How do the functional ecological data contained in AMB_Dead reflect AMB_Total, and how is that different from the pattern generated from randomized sampling of species? Using the 95% confidence intervals defined by resampling AMB_Total (AMB_Total–AMB_Random, Fig. 6, dark-gray polygons), at 45 species (the number of species recovered from AMB_Dead), nearly all AMB_Dead vs. AMB_Total comparisons (cross-hairs of all plots in Fig. 6, Tables 1 and 2) lie within null expectations. Only evenness for Activity Time lies slightly outside the 95% confidence interval of AMB_Total–AMB_Random (Fig. 6, dark-gray polygons). The composition and distribution of functional traits largely accumulates within expectations of randomized sampling of AMB_Total. High similarity between AMB_Dead and AMB_Total is accentuated in comparisons of Feeding and Sheltering Habitats, for which resampled-AMB_Dead curves (Jaccard, Spearman rho, PIE) tightly follow patterns of resampled AMB_Total. In fact, between resampled AMB_Total and resampled AMB_Dead, only rank-order correlations of Diet and the evenness of Activity Time show potentially meaningful deviations from expectations. A companion analysis testing null expectations of all AMB_Live and AMB_Dead comparisons shows that AMB_Dead falls within expectations generated from randomized sampling of the functional ecological data in AMB_Live (Supplementary Fig. S2).

Because the functional ecological attributes we used to characterize the Amboseli mammal community were hierarchical (i.e., grazer-browsers are differentiated from “grazers” because they also browse), we can collapse those hierarchies to test whether the number of ecological attributes used in our analyses influenced our results. Collapsing more specified attributes to their primary (dominant) characteristic (e.g., browser, grazer, invertivore; resulting in 7 Diet attributes, 5 Feeding Habitats, 7 Sheltering Habitats, 3 Activity Times, Supplementary Appendix C) may also be more akin to data available in the fossil record. Monte Carlo results based on this condensed attribute set are consistent with previous findings; empirical AMB_Dead–AMB_Total comparisons are within null expectations of randomized AMB_Total (Supplementary Fig. S3).

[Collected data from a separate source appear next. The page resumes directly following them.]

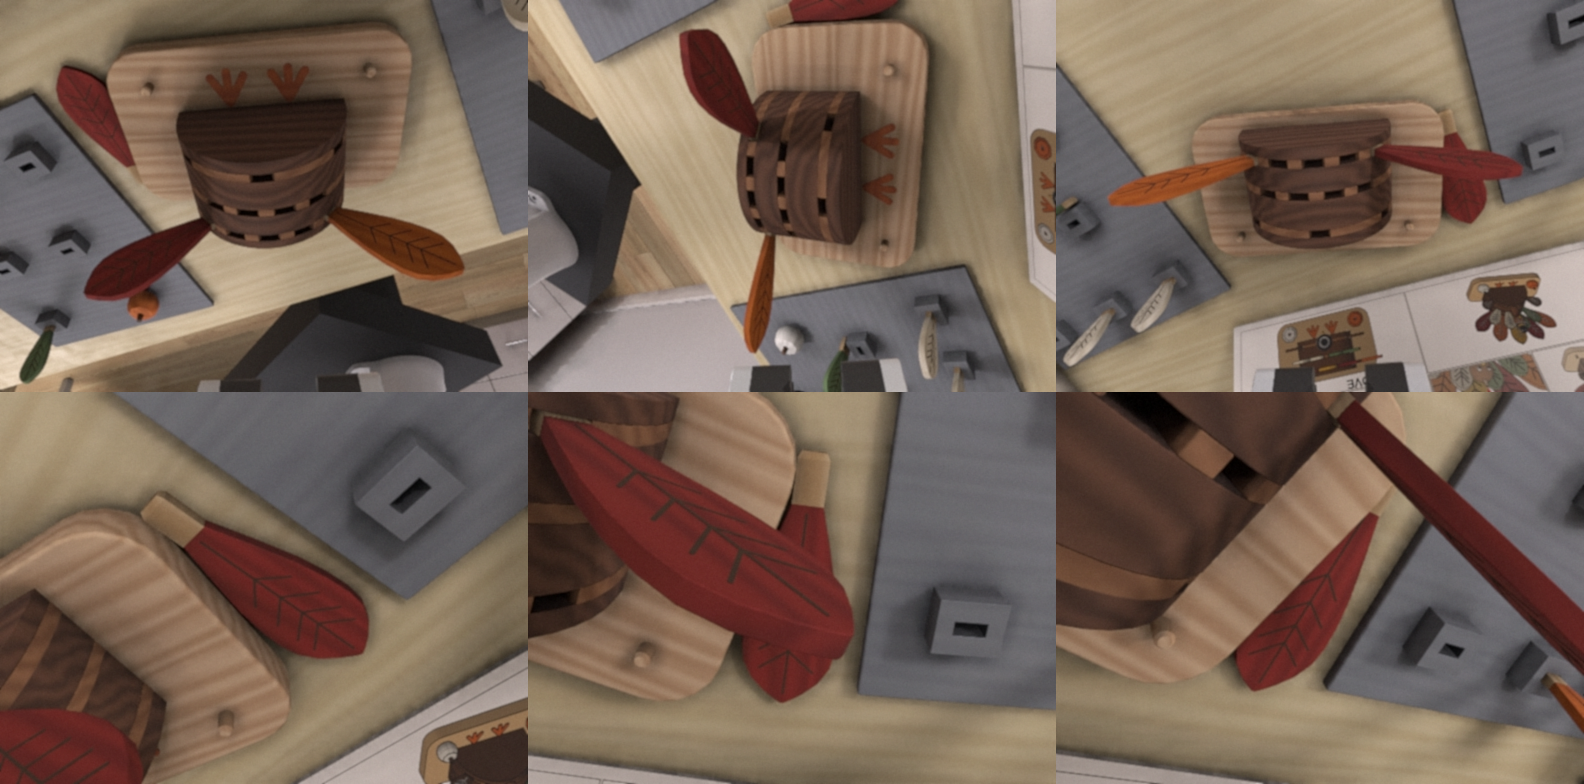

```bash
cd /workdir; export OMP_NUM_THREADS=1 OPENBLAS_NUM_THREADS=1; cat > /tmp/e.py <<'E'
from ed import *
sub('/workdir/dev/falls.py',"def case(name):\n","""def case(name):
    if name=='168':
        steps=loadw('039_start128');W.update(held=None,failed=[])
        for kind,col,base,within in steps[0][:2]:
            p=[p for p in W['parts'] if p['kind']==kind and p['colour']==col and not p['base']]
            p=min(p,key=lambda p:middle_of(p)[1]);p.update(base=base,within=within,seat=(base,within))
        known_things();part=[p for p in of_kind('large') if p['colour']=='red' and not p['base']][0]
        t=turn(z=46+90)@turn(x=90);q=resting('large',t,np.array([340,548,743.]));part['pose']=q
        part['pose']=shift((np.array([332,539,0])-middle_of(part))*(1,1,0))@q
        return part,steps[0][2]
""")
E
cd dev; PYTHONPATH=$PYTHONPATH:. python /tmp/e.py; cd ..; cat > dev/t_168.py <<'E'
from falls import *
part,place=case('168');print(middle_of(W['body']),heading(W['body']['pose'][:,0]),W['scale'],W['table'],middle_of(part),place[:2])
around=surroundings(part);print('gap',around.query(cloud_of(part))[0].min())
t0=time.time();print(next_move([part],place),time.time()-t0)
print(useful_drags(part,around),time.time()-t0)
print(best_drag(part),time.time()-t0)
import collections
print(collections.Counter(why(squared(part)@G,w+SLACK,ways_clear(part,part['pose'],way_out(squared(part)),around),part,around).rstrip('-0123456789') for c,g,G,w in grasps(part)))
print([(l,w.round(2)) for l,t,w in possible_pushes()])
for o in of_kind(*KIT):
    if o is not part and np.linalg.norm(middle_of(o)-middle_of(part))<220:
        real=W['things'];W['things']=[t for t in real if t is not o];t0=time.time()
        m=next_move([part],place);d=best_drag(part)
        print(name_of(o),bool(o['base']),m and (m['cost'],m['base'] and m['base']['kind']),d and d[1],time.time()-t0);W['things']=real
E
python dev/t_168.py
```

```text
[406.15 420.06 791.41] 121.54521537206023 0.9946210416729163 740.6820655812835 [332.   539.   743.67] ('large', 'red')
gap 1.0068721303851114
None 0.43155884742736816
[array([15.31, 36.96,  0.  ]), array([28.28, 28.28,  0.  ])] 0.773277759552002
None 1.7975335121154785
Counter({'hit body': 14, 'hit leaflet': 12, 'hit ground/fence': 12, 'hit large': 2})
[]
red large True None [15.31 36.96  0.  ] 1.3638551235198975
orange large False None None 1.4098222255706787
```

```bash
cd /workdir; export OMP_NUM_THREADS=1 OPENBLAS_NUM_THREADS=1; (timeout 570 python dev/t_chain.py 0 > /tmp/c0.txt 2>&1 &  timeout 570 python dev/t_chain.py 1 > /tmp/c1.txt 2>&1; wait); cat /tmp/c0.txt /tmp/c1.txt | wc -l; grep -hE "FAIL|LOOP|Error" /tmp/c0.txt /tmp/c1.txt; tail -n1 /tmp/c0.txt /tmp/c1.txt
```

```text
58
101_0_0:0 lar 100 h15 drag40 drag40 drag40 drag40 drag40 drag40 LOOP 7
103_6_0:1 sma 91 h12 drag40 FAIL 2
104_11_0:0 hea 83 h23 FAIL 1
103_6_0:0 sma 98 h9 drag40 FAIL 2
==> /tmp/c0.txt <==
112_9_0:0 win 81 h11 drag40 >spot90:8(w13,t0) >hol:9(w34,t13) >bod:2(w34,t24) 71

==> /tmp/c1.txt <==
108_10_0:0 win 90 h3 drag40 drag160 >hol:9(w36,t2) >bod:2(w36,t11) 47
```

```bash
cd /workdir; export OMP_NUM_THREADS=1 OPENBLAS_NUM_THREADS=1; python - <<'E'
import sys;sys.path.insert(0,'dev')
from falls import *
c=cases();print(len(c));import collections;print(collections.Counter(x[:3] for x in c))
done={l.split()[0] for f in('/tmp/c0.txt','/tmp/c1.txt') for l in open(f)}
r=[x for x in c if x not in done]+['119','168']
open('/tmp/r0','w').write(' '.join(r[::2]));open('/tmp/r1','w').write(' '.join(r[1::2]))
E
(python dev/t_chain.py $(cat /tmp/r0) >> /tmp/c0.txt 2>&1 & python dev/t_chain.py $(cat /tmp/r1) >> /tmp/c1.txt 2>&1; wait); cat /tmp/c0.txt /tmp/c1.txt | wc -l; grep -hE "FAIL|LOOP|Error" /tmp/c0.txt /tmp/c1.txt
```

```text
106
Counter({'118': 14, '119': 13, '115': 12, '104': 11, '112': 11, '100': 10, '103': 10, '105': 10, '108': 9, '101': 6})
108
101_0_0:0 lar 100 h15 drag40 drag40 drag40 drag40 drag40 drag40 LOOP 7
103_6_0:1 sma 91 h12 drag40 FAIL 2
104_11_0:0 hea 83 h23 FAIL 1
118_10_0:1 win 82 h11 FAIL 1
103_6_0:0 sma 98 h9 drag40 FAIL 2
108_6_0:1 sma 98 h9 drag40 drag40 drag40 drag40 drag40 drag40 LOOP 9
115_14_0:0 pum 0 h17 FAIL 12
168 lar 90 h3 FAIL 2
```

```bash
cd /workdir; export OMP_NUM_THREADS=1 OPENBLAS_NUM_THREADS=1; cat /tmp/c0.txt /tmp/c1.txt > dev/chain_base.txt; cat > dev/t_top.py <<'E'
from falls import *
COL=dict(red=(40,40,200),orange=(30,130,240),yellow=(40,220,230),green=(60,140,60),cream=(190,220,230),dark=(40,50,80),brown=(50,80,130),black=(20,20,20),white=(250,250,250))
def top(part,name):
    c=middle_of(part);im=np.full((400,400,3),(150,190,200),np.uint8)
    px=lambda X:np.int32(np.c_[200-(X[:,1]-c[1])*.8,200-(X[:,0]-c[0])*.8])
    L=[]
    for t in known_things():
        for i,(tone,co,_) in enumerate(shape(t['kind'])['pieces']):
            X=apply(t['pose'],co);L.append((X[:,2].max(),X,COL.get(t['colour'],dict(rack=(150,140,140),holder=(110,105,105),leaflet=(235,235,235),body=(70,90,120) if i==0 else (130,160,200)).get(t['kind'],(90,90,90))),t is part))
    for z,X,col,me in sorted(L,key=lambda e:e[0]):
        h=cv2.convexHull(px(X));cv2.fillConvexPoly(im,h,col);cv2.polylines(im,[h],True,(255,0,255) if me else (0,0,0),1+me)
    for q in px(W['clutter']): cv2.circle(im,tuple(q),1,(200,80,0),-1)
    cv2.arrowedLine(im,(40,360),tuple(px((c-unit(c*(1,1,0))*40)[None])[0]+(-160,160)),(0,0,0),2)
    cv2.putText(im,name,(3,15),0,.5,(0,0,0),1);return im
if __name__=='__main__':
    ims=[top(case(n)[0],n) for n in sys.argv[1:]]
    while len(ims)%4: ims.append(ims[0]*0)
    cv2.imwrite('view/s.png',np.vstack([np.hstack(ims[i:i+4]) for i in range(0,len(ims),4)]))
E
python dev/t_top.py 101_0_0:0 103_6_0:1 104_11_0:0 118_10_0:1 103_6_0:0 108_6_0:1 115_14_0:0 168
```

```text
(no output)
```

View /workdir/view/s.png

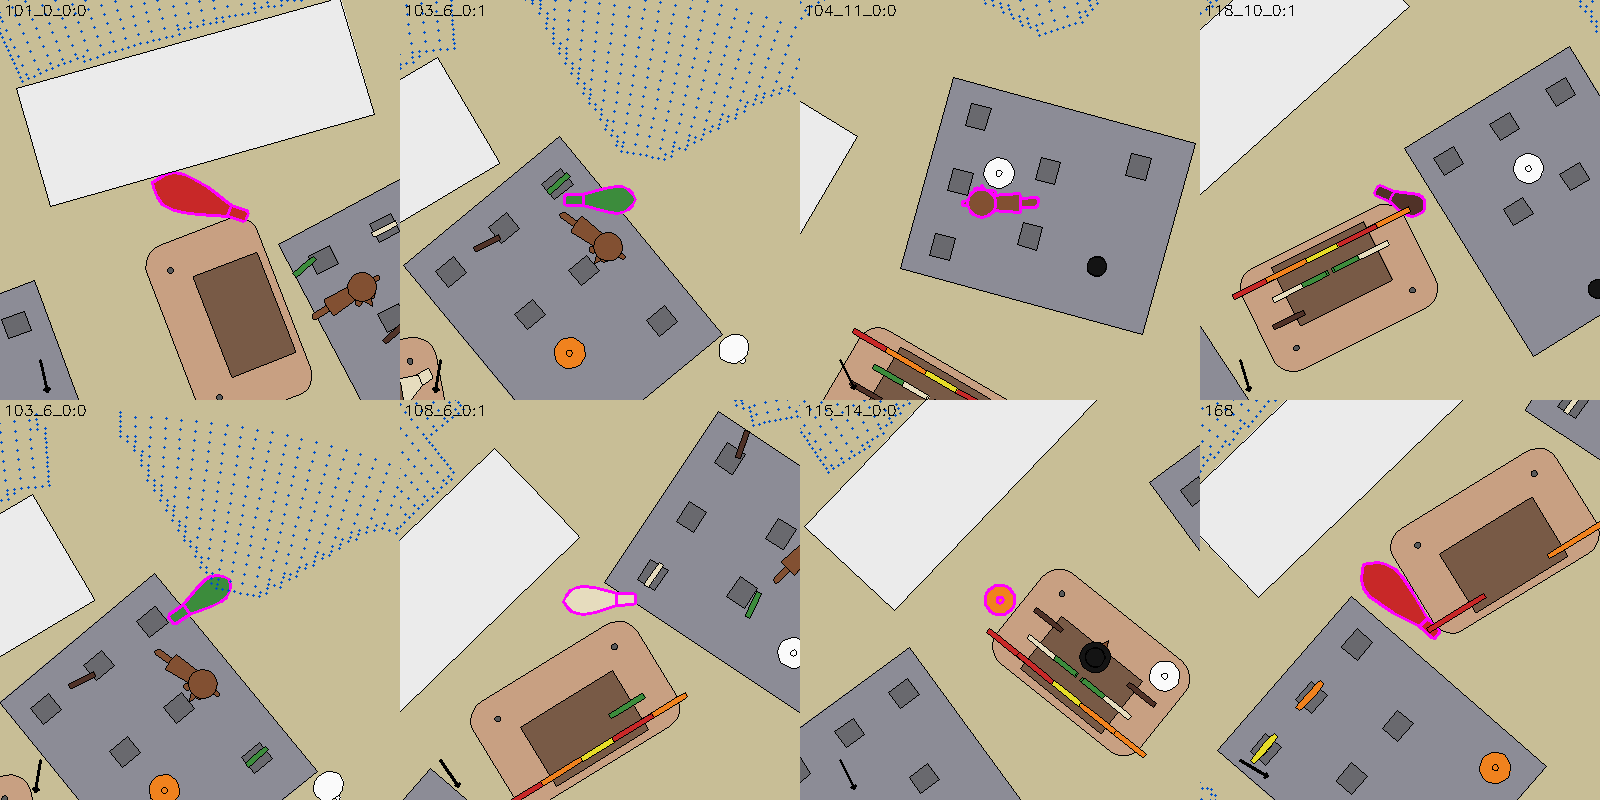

To examine the functional ecological fidelity of AMB_Dead in multivariate space, we projected the dead species onto an ordination (NMDS) of the functional ecological space generated by AMB_Total (Fig. 7). Visually, AMB_Dead appears to capture a wide array of the functional ecospace of AMB_Total. The modified HMD test reveals that the dispersion of AMB_Dead is significantly larger than AMB_Live (p < 0.05; Supplementary Table S4), which is noteworthy given that AMB_Dead is composed of roughly 40% fewer species. Although this indicates that AMB_Dead is an efficient recorder of the functional extremes contained in AMB_Total, randomization simulations show that the AMB_Dead centroid is significantly more offset from the global centroid than expected (the offset of the AMB_Live centroid is within expectations; Supplementary Table S5). Thus, there is an indication of bias in the functional ecological data recorded by AMB_Dead. The centroid offset of AMB_Dead is away from the lower-right quadrant of the NMDS (Fig 7, dotted square). In fact, rerunning the simulations after excluding species in this quadrant reveals that previously observed differences between the AMB_Dead and AMB_Total (global) centroids are no longer found (Supplementary Table S5). Relative to the rest of AMB_Total, this quadrant is enriched in species that (a) shelter in underground cavities, (b) consume animal products (including invertebrates, mammal meat, bone), and are (c) active during multiple periods of the day (Supplementary Fig. S4). Examples of such species include marsh mongoose, elephant shrew, ratel, and striped hyena. Importantly, the species in this quadrant are not a biased body-size subset relative to the rest of AMB_Total (Wilcoxon test: W = 620, p = 0.57). Instead, these findings indicate that AMB_Dead has an underlying bias against species in this region of ecospace based on aspects of their ecology other than body size.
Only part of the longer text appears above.